Recently we come across cases of the “accredited investor” getting a rough deal with the unsecured bonds of Swiber. What is not known in these cases is whether the “Reverse Inquiry” trick was used as well.
What is a “Reverse Inquiry”?
“A method of initiating issuance of debt securities whereby an investor consults a broker/dealer and then the broker/dealer approaches an issuer with a proposal for a specific security issuance that will meet the investor’s needs. ”
In other words, the customer approaches the broker and makes a request to buy the bonds or other products. Normally, it is the salesperson who will make a pitch at roadshows etc. or telemarketing calls from the banks.
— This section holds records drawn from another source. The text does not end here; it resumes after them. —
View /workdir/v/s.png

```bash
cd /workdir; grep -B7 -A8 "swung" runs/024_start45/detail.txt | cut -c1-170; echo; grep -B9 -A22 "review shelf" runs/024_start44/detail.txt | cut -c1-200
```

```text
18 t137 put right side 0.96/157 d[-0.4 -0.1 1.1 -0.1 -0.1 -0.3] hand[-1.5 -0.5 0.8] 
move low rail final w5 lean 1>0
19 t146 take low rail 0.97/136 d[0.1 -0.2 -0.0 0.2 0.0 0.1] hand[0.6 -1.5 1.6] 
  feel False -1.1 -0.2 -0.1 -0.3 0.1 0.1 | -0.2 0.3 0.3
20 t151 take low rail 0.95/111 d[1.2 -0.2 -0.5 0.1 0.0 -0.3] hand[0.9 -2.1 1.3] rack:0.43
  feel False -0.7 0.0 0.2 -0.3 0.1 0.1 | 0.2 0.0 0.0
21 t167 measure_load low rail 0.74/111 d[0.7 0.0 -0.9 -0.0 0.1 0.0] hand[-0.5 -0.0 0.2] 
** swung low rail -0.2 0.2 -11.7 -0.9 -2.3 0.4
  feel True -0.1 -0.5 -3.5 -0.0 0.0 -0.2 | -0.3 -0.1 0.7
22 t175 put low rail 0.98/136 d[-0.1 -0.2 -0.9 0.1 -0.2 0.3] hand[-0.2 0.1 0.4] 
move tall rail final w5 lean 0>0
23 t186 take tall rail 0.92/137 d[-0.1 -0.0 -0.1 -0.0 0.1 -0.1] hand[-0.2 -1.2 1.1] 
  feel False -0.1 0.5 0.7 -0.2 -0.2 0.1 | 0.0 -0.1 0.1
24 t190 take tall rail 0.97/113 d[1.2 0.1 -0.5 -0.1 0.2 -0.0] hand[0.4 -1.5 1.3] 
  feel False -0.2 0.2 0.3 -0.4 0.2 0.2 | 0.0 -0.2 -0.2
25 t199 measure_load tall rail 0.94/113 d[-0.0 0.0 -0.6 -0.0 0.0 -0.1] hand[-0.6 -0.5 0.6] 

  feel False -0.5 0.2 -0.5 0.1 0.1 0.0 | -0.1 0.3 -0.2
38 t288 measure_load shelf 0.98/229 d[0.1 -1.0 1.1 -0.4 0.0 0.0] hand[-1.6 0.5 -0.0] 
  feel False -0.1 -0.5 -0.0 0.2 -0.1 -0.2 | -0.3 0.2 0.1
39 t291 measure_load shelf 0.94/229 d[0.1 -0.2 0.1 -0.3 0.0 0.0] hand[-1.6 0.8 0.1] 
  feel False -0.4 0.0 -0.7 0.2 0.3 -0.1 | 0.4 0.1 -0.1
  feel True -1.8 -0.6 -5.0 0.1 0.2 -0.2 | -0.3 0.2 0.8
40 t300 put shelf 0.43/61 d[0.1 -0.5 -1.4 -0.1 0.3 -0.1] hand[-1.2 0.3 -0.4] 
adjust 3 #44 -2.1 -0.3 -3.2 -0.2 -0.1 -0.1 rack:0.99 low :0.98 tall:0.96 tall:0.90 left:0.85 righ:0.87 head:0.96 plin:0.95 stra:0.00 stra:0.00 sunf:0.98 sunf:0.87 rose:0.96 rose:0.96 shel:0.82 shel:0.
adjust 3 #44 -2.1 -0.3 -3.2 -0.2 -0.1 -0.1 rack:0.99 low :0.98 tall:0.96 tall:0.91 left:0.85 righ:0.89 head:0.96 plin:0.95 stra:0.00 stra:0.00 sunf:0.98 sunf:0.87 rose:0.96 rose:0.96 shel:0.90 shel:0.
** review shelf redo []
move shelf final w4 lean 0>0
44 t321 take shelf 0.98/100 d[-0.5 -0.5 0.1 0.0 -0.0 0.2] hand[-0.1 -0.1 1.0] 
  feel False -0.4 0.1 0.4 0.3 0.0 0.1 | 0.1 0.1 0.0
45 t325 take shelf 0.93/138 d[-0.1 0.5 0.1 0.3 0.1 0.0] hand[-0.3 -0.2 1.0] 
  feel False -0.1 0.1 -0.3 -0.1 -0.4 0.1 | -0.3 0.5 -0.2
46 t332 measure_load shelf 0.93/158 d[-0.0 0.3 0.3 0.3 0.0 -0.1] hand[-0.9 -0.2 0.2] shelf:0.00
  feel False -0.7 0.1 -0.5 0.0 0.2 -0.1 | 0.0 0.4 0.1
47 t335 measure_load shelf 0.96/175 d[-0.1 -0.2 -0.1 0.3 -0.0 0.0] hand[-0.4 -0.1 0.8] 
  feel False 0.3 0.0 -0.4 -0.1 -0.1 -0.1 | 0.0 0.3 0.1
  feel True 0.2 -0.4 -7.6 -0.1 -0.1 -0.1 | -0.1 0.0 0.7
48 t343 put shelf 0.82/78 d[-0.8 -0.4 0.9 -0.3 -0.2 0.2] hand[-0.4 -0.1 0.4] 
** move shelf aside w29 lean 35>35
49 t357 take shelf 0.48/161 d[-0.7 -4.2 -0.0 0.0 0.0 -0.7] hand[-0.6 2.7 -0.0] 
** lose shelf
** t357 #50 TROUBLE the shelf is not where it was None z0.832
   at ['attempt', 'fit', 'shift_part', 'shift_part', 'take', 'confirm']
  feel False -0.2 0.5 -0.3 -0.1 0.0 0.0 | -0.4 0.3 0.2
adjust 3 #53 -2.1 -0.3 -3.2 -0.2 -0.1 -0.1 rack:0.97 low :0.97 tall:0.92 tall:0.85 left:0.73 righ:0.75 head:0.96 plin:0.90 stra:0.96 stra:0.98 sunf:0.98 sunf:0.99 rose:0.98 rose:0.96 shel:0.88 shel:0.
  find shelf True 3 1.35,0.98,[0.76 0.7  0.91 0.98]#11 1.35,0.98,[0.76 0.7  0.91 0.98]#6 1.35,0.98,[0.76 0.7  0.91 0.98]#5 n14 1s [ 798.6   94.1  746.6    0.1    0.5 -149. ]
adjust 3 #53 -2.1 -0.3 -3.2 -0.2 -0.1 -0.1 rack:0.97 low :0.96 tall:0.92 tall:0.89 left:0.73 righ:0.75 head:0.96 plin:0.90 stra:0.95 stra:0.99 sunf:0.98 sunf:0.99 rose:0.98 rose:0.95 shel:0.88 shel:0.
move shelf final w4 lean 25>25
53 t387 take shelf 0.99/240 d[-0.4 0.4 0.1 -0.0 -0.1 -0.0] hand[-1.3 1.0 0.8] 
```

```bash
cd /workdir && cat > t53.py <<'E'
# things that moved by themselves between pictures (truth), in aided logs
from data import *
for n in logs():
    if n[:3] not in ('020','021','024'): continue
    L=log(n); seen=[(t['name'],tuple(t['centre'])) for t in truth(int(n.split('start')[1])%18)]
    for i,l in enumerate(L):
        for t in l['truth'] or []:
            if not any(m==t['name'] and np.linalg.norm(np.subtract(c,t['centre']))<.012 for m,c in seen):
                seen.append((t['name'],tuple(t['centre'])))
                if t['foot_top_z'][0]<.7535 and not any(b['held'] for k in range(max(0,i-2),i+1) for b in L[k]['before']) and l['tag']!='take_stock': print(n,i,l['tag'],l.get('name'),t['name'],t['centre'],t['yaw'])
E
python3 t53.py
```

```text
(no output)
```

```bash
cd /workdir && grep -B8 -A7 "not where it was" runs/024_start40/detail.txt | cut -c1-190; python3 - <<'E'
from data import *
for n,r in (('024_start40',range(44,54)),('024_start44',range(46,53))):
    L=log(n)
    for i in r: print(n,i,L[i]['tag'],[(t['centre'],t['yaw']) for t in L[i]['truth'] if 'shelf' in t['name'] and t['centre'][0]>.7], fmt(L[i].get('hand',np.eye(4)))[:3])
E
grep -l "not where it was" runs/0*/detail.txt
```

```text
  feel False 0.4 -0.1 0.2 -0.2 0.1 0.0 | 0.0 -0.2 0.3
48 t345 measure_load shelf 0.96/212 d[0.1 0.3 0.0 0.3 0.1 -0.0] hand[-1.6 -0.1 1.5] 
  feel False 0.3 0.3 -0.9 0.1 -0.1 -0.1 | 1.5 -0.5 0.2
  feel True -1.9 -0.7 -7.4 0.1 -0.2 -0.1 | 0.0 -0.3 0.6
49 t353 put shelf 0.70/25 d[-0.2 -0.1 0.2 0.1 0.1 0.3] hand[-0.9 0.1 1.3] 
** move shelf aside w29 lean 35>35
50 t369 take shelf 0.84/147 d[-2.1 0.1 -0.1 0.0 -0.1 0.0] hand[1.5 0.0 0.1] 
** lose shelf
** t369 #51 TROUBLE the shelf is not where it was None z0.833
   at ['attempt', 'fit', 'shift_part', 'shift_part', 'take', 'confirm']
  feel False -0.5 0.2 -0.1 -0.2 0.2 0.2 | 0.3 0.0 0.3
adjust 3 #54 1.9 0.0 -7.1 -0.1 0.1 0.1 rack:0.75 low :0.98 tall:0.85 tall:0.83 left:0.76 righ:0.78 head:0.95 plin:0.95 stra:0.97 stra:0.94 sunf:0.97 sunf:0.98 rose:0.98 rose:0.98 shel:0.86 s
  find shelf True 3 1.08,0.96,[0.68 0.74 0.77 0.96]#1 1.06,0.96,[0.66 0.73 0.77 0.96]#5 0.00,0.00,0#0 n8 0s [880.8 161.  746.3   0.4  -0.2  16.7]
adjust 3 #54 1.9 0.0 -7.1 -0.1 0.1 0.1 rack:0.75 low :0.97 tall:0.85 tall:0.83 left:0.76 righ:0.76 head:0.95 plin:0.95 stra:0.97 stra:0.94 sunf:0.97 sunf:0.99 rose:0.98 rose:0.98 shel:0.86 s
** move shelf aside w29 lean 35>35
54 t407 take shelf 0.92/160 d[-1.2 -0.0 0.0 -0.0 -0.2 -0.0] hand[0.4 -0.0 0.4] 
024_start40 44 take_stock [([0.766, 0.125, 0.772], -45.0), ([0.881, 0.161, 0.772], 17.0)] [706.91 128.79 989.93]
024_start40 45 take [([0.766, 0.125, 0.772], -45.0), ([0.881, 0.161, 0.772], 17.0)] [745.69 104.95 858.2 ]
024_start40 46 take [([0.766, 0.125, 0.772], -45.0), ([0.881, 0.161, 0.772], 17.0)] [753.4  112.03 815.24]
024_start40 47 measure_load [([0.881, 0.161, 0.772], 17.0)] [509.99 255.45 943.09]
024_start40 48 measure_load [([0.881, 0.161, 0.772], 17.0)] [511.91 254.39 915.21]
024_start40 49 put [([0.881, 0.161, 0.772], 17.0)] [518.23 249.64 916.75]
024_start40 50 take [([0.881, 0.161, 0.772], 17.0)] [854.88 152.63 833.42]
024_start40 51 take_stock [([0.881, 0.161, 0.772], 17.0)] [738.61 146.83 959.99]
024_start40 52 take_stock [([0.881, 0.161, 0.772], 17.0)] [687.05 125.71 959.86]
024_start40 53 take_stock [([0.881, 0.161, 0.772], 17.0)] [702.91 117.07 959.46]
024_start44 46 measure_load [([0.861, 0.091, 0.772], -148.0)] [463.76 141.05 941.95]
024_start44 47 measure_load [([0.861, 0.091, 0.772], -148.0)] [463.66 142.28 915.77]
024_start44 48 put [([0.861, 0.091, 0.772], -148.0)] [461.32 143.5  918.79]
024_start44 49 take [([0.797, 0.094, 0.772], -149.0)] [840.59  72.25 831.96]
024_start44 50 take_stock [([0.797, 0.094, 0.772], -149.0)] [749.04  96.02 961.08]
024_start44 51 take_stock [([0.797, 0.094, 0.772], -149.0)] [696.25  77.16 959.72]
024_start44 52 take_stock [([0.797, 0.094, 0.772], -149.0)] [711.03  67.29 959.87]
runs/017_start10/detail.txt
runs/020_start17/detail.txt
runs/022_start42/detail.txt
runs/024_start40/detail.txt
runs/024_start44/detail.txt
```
In the case of Swiber Bonds, clients may have heard about the bonds from their bank relationship managers (RM) or from their friends. Then when they approach the banks to inquire about such bonds, the bank usually makes them sign a form to declare that the purchase was done on a reverse inquiry.
The bank’s liability drops to nothing once this form is signed. Not that there was very much consumer protection to begin with. This is Singapore.
What I would like to highlight is that if the bank or other salesperson asks the customer to sign a Reverse Inquiry form when there was no such inquiry from the customer, then that is a breach of the law and the customer should record down the form, the salesperson’s particulars, and make a police report.
Long ago, I did make my one and only reverse inquiry to the bank to buy some technology unit trusts during the first Dot Com Boom. I bought at $3 and did not sell when the units went up to a high of $6.50. I was busy with work and thought the bank RM would advise me to sell. Later, she told me “It was not her job to advise me”. Now I know why.